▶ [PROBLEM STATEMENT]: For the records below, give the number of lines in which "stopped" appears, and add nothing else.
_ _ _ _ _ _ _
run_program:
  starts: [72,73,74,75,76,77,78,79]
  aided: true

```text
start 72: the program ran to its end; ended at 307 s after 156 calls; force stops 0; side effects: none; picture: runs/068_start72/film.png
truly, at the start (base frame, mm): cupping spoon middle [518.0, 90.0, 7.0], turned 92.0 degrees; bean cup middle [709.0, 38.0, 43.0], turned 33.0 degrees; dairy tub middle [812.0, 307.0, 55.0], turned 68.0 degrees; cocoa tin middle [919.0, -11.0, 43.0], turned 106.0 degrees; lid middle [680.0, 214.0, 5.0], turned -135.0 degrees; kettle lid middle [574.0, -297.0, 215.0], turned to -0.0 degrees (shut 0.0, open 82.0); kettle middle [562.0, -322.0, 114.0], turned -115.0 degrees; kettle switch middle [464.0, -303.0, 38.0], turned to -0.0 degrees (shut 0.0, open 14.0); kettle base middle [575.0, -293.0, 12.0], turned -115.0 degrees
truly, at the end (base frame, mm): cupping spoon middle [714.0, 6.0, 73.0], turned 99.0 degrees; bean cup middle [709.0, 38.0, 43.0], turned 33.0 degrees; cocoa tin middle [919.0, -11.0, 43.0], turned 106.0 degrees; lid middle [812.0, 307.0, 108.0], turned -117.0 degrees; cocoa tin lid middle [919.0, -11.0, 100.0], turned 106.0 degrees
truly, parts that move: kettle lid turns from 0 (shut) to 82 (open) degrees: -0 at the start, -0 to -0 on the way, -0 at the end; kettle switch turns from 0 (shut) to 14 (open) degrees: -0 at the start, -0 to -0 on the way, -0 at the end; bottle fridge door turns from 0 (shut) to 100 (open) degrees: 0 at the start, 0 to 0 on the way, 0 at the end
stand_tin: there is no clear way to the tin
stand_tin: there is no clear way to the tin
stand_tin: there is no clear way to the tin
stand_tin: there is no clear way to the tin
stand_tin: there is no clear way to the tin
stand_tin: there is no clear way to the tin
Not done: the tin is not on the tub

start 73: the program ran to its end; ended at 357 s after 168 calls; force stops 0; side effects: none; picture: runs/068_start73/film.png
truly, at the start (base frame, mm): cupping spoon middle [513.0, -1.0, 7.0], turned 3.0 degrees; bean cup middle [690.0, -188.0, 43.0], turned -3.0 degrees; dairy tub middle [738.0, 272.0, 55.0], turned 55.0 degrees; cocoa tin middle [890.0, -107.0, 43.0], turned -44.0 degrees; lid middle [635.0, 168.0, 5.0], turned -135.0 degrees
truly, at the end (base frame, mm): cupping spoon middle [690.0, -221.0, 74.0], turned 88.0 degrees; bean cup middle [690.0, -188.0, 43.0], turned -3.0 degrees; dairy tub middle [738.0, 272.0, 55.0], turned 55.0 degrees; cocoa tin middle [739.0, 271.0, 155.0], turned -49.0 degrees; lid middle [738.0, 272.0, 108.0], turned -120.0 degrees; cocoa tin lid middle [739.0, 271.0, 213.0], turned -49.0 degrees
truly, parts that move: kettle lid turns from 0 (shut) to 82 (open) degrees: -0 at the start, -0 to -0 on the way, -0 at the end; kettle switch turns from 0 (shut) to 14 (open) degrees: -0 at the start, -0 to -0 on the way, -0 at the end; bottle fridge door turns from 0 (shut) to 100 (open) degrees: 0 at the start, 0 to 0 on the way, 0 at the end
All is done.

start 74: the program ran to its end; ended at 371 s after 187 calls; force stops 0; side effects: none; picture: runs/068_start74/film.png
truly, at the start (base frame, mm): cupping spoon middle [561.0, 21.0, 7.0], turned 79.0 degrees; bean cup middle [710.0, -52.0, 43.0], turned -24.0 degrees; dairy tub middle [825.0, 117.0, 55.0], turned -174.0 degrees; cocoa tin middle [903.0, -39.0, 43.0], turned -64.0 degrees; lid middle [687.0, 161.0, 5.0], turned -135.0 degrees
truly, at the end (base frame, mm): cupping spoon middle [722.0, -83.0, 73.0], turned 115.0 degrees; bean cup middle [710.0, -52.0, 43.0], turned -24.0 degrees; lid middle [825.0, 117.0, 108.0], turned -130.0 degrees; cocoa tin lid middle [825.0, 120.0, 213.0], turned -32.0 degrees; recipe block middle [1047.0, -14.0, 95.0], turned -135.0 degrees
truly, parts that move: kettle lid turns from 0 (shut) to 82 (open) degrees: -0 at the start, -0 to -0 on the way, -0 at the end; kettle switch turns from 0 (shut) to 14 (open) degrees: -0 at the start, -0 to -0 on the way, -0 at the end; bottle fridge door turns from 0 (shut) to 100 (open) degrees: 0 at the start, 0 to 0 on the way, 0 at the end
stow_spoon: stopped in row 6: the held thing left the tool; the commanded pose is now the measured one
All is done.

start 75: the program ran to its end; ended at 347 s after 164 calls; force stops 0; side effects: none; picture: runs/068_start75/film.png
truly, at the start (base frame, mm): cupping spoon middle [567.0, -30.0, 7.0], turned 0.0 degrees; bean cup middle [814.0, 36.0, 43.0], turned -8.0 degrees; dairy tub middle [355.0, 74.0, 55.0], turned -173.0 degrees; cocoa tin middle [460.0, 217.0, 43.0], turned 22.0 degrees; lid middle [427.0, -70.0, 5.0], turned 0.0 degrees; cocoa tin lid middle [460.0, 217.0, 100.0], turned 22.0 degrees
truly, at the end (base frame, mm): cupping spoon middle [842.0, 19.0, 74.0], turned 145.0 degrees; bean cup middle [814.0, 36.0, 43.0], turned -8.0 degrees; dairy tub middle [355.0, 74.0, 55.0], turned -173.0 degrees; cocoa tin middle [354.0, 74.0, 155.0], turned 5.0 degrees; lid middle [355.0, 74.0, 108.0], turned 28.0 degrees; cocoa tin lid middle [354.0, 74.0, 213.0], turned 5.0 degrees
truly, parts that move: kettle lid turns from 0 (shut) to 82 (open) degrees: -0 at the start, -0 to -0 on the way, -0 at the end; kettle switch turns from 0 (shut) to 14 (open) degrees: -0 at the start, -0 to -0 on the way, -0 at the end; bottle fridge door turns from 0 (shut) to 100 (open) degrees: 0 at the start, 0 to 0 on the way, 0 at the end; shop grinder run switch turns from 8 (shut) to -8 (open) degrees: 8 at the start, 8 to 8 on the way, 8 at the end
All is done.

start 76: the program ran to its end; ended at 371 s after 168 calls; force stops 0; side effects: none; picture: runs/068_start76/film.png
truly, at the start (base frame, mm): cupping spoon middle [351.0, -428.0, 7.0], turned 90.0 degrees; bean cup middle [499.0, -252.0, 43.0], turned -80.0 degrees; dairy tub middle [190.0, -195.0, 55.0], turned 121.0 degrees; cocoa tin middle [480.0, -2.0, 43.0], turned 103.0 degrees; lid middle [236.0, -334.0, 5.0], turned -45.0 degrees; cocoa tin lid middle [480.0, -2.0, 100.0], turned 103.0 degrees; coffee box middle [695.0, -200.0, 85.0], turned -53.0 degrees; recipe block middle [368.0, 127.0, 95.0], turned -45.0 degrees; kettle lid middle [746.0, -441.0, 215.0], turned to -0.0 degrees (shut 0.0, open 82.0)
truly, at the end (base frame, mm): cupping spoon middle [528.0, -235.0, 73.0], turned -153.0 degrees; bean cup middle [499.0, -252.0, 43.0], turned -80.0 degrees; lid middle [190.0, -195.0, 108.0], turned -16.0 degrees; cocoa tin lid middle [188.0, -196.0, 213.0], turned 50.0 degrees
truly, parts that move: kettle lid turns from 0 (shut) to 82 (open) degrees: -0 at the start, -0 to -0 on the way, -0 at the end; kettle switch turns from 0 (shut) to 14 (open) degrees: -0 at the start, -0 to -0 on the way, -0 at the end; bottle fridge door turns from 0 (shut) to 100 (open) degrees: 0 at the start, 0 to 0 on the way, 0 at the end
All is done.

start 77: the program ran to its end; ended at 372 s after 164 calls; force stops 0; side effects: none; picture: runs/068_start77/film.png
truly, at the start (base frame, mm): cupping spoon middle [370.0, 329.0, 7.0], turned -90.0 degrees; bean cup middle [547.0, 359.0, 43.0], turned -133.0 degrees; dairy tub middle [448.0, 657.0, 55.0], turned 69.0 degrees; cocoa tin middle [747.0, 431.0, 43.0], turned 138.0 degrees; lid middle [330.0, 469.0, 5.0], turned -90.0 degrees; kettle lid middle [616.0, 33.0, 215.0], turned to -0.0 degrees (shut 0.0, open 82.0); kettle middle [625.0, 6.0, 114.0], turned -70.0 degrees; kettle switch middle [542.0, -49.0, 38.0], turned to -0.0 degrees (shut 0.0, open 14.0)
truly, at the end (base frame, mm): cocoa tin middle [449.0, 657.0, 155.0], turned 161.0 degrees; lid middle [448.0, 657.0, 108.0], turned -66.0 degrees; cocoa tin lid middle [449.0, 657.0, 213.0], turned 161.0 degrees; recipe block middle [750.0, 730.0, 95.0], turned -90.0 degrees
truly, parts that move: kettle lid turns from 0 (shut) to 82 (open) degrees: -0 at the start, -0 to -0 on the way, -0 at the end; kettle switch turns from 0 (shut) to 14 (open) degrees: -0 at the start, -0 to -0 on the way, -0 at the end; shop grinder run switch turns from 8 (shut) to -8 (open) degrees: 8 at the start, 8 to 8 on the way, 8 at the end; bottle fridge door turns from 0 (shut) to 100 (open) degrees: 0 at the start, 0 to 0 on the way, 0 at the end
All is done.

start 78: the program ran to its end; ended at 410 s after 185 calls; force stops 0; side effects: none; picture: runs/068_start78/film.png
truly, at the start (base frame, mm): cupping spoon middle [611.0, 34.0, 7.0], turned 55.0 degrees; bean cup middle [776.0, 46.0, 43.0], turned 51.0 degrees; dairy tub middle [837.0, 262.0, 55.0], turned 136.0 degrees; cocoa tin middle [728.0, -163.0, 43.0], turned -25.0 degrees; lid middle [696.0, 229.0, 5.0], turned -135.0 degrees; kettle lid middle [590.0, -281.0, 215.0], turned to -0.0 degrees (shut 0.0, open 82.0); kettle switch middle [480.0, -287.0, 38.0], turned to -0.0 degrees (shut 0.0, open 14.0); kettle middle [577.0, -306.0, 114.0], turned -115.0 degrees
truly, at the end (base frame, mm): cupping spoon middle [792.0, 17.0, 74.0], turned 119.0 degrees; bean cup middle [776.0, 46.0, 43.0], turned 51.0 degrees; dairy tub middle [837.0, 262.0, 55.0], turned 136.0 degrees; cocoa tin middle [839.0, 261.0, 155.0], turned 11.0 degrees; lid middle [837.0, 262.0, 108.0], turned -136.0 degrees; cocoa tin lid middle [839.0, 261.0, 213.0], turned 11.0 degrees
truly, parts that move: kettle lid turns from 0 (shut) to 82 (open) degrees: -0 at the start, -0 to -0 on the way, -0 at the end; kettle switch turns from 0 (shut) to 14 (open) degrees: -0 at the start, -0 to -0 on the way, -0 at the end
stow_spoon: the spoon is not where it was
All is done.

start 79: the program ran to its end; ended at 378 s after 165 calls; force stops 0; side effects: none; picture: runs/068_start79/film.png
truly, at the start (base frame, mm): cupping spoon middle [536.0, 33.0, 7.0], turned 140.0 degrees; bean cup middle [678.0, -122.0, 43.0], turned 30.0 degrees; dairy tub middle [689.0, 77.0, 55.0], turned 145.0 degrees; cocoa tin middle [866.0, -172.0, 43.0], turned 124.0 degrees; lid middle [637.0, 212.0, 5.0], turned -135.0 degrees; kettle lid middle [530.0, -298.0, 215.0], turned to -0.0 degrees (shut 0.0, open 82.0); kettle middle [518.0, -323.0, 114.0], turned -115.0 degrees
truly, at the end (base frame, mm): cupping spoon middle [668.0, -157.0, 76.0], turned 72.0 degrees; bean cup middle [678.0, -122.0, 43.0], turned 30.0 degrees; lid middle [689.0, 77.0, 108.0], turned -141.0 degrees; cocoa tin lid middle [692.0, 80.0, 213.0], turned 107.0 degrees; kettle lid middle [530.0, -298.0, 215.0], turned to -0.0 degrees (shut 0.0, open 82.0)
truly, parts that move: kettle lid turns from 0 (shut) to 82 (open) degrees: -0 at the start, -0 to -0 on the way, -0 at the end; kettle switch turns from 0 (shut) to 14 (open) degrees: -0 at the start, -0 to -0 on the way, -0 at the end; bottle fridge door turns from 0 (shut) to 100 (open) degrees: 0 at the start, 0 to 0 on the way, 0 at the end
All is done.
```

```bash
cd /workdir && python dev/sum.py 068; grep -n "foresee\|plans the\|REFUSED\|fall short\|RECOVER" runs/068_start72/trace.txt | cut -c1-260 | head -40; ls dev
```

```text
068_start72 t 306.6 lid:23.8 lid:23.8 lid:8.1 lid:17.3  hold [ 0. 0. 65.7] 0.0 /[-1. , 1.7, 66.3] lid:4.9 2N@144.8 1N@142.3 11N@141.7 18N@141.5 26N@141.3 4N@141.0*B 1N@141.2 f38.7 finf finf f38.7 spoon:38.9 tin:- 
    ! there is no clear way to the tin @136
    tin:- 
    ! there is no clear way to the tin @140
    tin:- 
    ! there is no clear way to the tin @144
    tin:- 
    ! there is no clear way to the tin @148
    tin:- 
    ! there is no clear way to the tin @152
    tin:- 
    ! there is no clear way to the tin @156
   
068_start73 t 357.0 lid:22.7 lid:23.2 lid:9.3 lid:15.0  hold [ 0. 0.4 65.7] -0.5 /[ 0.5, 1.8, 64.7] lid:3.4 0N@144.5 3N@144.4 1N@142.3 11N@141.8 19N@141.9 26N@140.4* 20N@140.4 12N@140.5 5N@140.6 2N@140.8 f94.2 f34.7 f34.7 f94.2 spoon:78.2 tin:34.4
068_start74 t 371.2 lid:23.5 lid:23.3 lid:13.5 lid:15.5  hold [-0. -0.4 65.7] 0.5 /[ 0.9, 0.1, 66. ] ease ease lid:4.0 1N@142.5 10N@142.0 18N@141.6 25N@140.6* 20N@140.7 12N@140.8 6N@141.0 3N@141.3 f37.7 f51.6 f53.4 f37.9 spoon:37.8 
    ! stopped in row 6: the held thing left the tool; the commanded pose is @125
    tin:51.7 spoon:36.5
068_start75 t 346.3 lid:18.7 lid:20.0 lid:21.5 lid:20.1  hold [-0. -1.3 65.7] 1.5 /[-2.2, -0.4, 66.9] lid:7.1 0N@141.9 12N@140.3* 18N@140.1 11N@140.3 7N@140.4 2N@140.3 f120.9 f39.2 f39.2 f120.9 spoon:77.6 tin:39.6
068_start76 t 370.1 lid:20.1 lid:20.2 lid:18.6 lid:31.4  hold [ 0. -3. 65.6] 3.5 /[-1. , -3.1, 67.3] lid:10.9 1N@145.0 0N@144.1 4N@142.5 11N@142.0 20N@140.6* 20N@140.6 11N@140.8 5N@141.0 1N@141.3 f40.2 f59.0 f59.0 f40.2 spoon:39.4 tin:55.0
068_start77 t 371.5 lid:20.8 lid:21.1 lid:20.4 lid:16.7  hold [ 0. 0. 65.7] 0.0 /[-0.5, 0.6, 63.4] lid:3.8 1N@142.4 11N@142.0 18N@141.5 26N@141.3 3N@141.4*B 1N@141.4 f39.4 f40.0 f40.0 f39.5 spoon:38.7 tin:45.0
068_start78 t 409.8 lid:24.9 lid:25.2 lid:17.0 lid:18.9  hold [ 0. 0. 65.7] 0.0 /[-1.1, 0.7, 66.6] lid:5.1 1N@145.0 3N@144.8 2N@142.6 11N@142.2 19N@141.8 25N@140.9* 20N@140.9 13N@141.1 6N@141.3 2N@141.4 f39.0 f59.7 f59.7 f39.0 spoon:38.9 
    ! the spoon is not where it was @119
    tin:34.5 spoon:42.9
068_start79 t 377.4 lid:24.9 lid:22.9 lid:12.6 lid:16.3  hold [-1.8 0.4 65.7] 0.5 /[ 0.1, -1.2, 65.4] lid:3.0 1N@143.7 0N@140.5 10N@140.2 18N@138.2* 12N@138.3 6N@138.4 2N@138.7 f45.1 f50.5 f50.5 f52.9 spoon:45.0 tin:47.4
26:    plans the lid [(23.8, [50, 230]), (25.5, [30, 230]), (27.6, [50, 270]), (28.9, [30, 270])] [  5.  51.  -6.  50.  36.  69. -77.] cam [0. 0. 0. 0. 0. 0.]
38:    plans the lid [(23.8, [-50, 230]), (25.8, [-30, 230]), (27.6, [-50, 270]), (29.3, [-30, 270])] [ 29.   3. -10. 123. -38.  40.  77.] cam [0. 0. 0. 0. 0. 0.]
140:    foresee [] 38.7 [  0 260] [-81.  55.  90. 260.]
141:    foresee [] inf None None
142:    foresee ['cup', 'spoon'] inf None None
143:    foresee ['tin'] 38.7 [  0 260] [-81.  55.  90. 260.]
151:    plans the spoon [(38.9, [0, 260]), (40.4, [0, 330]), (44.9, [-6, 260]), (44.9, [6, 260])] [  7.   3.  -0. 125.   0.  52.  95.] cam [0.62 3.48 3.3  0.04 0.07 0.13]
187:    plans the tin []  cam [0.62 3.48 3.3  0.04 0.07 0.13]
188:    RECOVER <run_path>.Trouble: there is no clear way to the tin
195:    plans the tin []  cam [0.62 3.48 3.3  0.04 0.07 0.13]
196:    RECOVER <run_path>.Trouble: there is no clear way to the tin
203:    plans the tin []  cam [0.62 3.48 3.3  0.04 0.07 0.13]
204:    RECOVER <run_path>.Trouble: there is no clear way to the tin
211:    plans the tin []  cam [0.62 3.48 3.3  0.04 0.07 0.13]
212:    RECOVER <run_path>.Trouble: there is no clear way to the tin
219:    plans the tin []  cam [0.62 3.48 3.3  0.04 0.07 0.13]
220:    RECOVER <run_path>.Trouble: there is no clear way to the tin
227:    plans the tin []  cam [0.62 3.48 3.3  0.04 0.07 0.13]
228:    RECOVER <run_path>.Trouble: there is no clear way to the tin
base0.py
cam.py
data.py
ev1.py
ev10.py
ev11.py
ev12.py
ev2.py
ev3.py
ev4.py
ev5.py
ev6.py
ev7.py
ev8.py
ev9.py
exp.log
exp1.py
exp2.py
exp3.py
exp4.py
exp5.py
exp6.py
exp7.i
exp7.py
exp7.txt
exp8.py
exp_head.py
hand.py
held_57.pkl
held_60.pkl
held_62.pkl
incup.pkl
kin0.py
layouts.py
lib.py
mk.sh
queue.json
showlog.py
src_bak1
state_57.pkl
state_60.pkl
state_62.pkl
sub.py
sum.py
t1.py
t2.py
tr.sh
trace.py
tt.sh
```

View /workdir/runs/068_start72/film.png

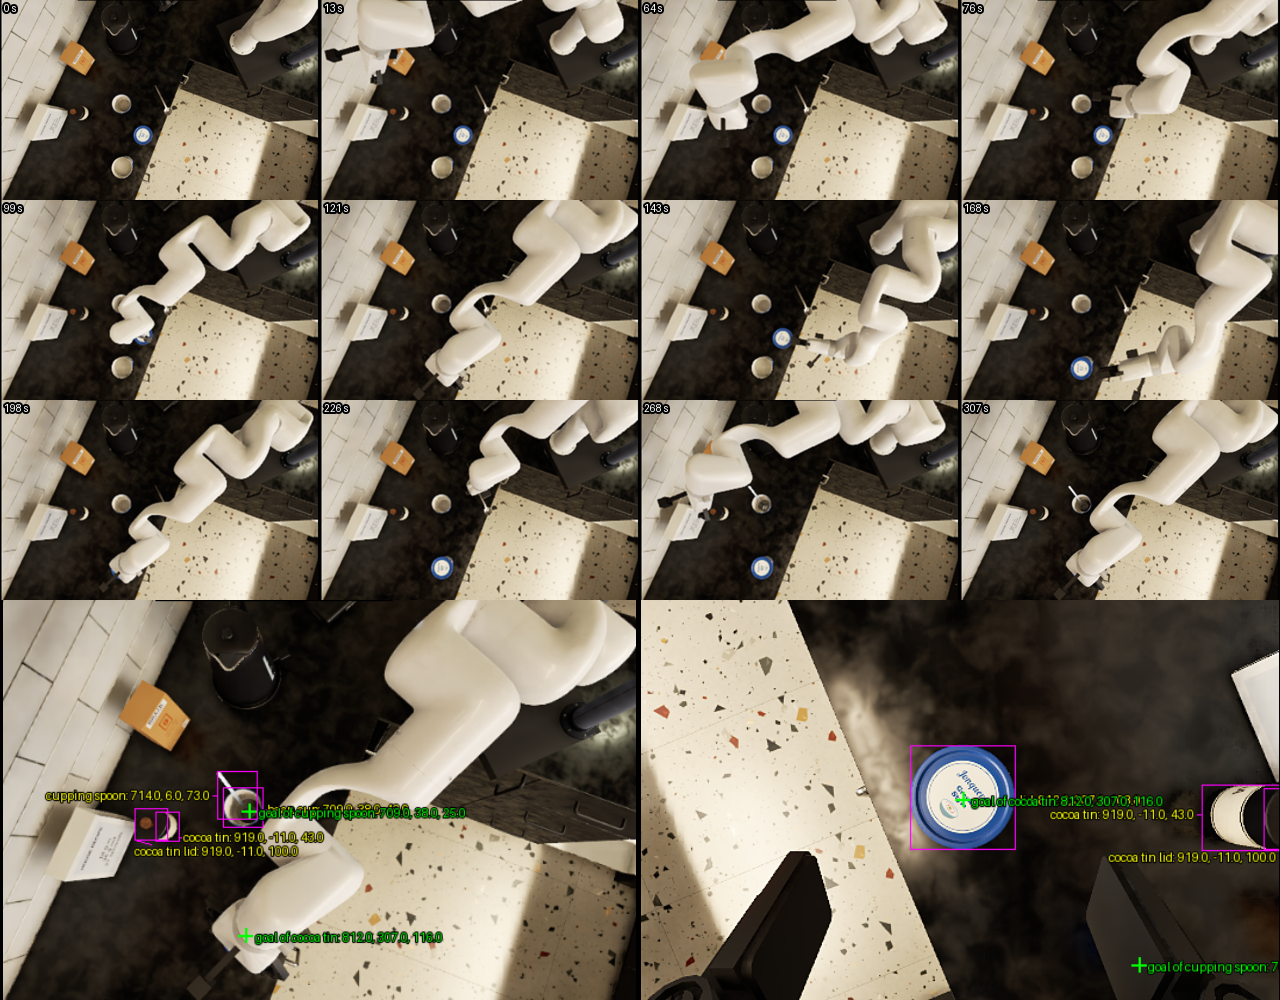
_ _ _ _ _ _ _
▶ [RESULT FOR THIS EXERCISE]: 2